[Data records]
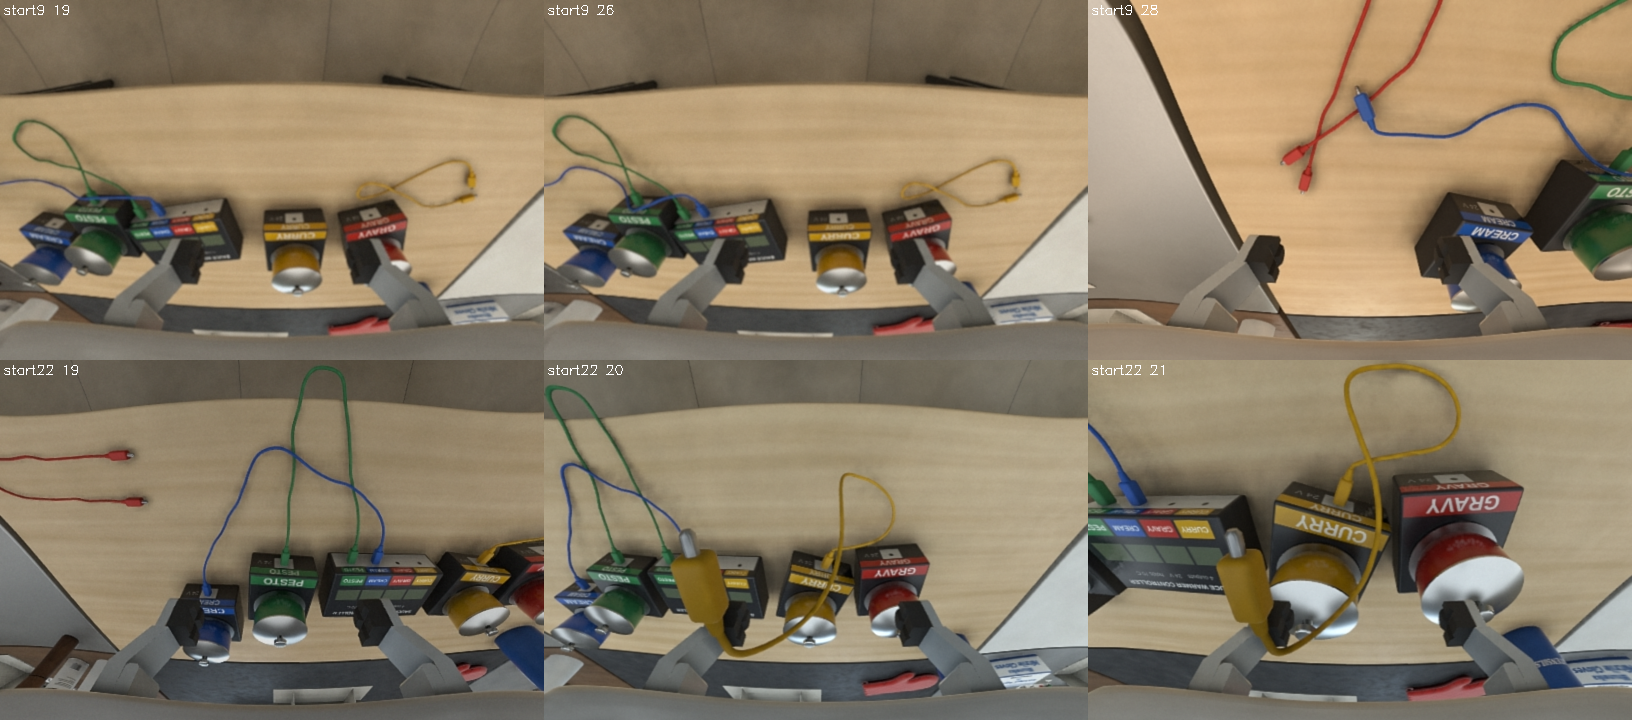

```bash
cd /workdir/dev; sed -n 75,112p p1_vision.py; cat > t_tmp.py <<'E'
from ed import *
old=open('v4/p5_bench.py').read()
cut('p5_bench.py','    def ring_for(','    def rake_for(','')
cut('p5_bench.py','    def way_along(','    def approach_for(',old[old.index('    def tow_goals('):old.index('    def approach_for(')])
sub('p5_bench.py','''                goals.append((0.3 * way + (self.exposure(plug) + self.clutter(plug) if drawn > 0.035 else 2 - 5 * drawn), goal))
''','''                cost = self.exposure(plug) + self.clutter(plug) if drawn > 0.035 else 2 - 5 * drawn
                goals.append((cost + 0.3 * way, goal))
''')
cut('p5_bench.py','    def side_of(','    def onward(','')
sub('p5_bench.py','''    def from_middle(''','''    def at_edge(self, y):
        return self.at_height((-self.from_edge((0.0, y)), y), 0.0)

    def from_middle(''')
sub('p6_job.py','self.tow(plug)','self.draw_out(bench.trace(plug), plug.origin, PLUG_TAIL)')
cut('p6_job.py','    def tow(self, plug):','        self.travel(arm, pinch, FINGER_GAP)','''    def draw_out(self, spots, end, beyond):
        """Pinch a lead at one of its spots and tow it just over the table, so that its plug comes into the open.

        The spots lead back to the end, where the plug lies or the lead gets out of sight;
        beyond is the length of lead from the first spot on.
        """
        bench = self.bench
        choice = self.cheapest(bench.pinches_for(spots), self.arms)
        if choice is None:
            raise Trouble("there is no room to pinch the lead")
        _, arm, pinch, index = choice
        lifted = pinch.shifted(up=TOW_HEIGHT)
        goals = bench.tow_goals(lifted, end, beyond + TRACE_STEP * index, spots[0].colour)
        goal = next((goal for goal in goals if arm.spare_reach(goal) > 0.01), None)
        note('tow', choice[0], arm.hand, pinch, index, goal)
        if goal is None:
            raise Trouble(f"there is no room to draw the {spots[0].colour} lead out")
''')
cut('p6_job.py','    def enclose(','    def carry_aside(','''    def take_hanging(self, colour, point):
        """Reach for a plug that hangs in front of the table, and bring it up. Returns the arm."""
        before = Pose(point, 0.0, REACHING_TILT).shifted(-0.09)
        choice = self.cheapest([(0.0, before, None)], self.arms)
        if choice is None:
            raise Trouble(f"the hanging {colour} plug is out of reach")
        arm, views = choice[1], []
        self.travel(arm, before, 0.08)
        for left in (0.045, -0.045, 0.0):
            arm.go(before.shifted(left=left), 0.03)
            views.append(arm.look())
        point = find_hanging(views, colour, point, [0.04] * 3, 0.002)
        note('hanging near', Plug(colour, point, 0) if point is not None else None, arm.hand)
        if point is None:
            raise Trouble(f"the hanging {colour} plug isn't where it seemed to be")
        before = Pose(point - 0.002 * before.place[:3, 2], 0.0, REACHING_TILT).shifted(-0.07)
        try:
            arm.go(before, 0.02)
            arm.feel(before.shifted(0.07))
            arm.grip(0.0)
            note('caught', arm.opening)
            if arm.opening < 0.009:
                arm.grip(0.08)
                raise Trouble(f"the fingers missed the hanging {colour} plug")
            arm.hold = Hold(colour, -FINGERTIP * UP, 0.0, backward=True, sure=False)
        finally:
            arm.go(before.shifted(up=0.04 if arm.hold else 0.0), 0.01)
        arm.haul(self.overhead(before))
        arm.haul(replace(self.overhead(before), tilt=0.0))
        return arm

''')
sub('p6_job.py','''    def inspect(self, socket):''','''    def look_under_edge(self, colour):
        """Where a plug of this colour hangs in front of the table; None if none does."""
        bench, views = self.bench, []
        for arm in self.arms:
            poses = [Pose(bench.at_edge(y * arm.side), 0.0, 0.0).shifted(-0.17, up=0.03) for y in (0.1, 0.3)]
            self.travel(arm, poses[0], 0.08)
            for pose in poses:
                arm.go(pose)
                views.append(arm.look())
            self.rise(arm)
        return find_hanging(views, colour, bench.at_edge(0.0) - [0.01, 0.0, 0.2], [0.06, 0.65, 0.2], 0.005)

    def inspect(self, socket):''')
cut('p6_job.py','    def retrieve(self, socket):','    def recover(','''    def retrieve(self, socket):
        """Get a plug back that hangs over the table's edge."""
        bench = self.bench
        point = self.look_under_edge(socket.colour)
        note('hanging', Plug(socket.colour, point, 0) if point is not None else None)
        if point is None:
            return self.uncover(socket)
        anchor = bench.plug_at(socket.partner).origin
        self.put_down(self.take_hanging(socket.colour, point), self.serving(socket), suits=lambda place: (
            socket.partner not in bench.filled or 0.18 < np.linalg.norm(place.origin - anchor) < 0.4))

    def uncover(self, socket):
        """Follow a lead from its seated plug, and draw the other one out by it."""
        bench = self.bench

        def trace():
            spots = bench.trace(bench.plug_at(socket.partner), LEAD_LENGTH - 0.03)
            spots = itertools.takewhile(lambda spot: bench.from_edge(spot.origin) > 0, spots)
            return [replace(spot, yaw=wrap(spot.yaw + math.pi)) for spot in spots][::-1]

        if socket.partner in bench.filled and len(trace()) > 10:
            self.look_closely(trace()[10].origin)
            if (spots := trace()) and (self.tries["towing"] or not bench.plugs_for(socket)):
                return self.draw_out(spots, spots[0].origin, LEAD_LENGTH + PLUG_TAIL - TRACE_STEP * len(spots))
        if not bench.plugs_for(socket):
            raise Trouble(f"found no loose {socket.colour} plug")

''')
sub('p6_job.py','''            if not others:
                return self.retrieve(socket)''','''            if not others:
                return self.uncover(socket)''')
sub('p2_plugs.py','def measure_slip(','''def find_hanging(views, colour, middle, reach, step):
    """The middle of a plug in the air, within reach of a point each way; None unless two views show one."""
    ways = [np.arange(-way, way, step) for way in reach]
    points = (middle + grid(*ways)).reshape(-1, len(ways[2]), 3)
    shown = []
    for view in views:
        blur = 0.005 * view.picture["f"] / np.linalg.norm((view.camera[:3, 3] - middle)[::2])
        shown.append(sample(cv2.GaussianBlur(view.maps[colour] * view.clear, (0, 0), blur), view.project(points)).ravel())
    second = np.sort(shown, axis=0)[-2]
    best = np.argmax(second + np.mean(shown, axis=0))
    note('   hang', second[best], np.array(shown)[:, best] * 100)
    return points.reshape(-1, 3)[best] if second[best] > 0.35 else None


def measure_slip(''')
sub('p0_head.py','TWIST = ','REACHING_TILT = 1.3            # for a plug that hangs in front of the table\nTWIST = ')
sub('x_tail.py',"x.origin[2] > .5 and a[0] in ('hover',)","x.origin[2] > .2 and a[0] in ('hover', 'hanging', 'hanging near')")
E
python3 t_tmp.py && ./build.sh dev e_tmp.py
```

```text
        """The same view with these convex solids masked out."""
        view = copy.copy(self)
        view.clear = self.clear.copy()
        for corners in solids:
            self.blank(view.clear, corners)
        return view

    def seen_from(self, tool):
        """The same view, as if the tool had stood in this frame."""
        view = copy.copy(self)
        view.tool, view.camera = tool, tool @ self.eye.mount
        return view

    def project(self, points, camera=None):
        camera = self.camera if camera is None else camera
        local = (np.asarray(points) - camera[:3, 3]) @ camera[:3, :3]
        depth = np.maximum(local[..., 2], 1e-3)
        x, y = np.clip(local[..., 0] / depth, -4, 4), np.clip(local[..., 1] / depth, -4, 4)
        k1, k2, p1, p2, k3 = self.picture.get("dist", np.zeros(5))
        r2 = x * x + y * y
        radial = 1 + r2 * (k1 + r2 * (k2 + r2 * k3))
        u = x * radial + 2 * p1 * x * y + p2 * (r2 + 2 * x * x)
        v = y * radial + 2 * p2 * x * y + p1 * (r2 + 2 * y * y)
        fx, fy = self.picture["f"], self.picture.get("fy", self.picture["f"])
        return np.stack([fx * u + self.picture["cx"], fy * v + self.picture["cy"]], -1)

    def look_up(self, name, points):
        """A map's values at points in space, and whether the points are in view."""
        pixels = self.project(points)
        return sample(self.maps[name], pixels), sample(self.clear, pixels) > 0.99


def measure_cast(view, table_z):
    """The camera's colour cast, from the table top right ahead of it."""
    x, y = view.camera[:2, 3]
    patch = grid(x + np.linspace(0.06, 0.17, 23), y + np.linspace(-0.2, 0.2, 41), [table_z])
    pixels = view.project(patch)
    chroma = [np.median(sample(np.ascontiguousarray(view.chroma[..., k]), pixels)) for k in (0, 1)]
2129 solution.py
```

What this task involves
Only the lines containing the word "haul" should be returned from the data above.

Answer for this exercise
        arm.haul(self.overhead(before))
        arm.haul(replace(self.overhead(before), tilt=0.0))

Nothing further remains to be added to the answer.